読書を何倍も楽しむ、遅読のススメ。
本を読むのが好きな人ってどんな人を想像しますか?山ほどの本をあっという間に読んでしまう人のことをいう、と多くの人は思うのではないでしょうか。
わたしは遅読派です。でも本を読むことを愛しています。
今回はそんなわたしの読書の楽しみ方について語りたいと思います。
わたしは元々は速読派でした。特に小・中学生の頃は。1日に何冊も本を読んでしまうくらいずっと本を読んでいた。そして、何度も何度も同じ本を読んでまた次の本へ。なんども読むことできっと自分の中に内容を刷り込んでいたのだと思います。
だからなのか、自分でも驚くほど本の内容だけははっきりと覚えている。
今でも漫画はこの読み方をしています。なぜなら一冊10分程度で読めるから。これなら何回も読んでもたくさんの漫画を読むことができる。
しかし、小説はそうもいかない。高校生くらいになるとちょっと難しいものにも手を出し始めたからです。レイ・ブラッドベリ、村上春樹、ハインライン、安部公房、坂口安吾、とかね。
そして、難しいものは当然読むのに時間がかかるので、なんども読むことがなくなったのでした。(だって読みたい本は他にいくらでもあるわけですから)
しかし、そうすると本の内容は文章の群れとしてわたしの中を通り過ぎていくだけ。後に残るのは
「ああ面白かった」
という感慨だけ。
わたしは寂しくなりました。どうにか読書体験で得た感動や感覚をそのまま保存する方法はないものか…と考えた結果、わたしは高校三年の頃に遅読をすることにしたのです。
遅読するといろいろなことがわかりました。
この小説のどこに自分が惹かれているのか、作者はなぜここでこんな展開を持ってきたのか、わたしはこの小説にどう向き合ったのか。
とにかく、いろいろなことを考える余裕のようなものが生まれた。
何よりわたしには遅読があっていたようです。ほんとうに読書が楽しくなりました。でも、まだわたしは寂しかった。
だって記憶の劣化は防げない。
そこで、遅読すると同時にあることを始めました。
読んでいる本の気に入った一部を書き写し始めたのです。
二つの写真は上からウィリアム・アイリッシュの「幻の女」二つ目はゆらゆら帝国の「つぎの夜へ」の歌詞。
最初は小説だけだったのが、最終的には自分が刺激を受けた言葉は歌詞にしろ、小説にしろ詩にしろ対談にしろ、学術書にしろ全て書き留めるようになりました。
私の男、ディスコ探偵水曜日、九十九十九、ファウスト、生きるとは、自分の物語をつくること、薬指の標本、世界の終わりとハードボイルドワンダーランド、悪霊、カラマーゾフの兄弟、青猫、死の本、夜にはずっと深い夜を
なんかを書きとめた覚えがあります。
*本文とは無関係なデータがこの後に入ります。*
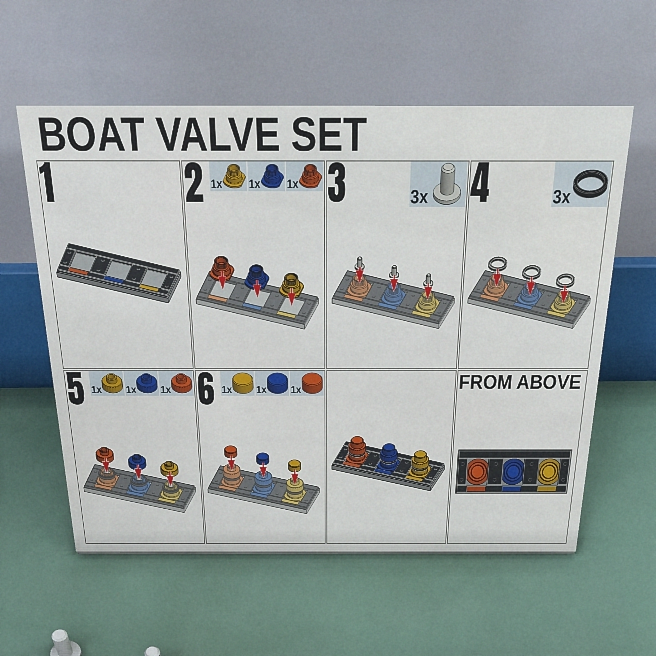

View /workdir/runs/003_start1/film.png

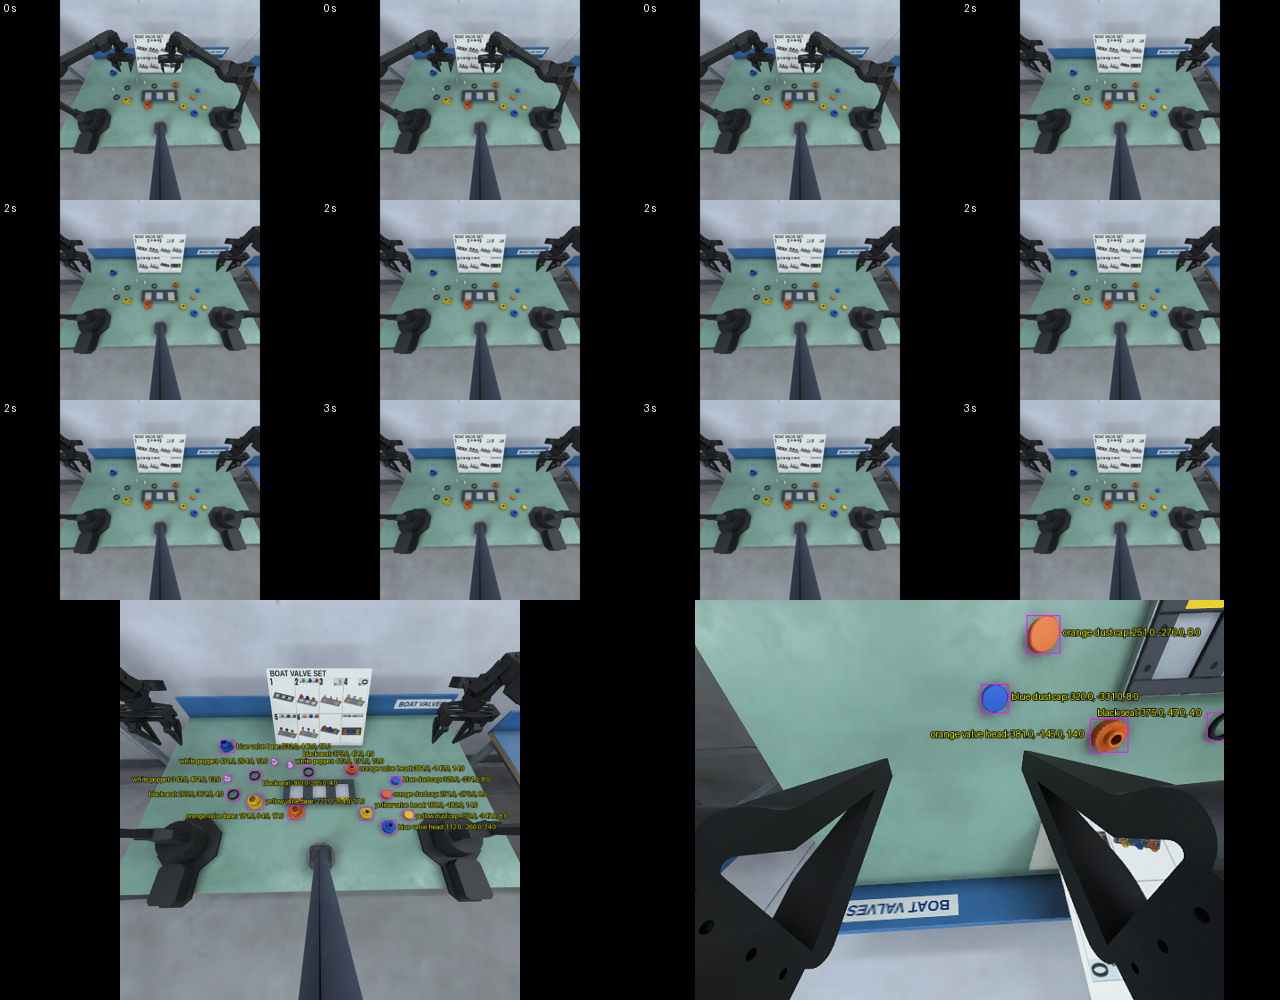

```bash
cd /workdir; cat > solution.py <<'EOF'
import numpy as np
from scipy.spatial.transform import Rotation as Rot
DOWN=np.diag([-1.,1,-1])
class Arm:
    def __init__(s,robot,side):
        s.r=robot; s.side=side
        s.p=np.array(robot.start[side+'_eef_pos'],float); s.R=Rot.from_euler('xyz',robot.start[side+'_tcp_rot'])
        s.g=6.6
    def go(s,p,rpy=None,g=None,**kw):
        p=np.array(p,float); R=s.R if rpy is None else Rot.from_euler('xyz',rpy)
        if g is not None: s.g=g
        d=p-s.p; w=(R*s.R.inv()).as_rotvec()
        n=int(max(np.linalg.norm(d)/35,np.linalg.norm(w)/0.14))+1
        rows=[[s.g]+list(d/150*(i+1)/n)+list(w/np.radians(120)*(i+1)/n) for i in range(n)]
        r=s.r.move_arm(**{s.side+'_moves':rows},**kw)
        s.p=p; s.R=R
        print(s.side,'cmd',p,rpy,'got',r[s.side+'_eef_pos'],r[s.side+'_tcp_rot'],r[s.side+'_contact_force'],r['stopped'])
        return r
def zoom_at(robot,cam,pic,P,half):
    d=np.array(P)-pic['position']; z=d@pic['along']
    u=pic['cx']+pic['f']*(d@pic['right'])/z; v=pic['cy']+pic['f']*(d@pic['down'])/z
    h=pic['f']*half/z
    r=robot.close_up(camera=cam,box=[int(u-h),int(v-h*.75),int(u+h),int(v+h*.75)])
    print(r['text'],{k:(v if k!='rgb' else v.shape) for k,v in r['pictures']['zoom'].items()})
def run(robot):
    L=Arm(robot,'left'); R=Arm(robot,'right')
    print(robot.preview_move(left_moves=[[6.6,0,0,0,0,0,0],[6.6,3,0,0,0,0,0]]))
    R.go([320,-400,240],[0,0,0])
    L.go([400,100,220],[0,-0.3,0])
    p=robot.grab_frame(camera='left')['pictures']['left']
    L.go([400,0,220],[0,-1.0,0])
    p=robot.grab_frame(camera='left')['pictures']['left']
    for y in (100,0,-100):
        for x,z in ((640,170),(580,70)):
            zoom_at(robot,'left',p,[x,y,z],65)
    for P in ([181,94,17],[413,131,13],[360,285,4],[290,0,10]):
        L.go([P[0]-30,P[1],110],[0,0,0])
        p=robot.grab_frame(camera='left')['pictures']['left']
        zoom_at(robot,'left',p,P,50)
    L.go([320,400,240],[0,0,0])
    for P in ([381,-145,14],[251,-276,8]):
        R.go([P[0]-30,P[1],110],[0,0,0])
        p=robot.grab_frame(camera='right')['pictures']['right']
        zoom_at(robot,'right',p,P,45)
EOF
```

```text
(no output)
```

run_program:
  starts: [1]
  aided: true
もっといろいろあるけれど。時にはみた夢を記録した夢日記の独特の文体に惹かれることもありました。(クロミミは大学で睡眠についての講義を一時期受けていました。)
とにかく、ノートに書き留めたものを読むだけでその本を読んだ感動がまざまざと思い出され、幸せな気分に。そりゃあそうですよね。自分の大好きな文章しかないんだから。楽しくって仕方なかった。
実は以前オススメの日本文学・海外文学の投稿を描いた時に引用した本文は全てこのメモ書きの部分。今読んでも大好きです。やっぱり。
とにかく、この作業を加えることによってわたしは大好きな本の文体・雰囲気などを克明に記憶できるようになった。ついに理想の読書にたどり着いたというわけです。
この方法のいいところは小説の楽しみ方の幅が広がること。
わたしは書き留める前に
黙読→音読→音読しながら書く
をしています。
ただ本文を書き写しているだけのはずなのに、わたしにとってこの作業はとても疲れるものです。
なぜなら情報量が増えるから。
書きながら、どこが自分に響いたか考える。考えてここだという部分を太いペンで書く。すると、この作業は作家の文体を知るだけでなく、自分の好みを知る作業にもなっているのです。
これは間違いなく小説を書く時に自分の文体を作り出すのに役立ったと思っています。
そしてさらにこの習慣が思わぬ効果を生んだ。実はメモを書き溜めていたのは小説のネタ帳。現在11冊目。
このノートを開いてネタを練りながら、この小説の文体は中村文則×フィリップ・K・ディックみたいにしよう。と思ったら、
すぐにページを遡ってみにいけばいい。そして元に戻ってまたかきはじめる。
断然創作におけるインプットとアウトプットがスムーズになったのです。
この習慣を始めてもう四年以上が経っていますが、これからも続けるつもりです。だって楽しいから。
皆様はどんな風に読書をしているでしょう。どんな風に小説を書いているのでしょう。よかったらコメントで教えてください。
それでは今回もありがとうございました。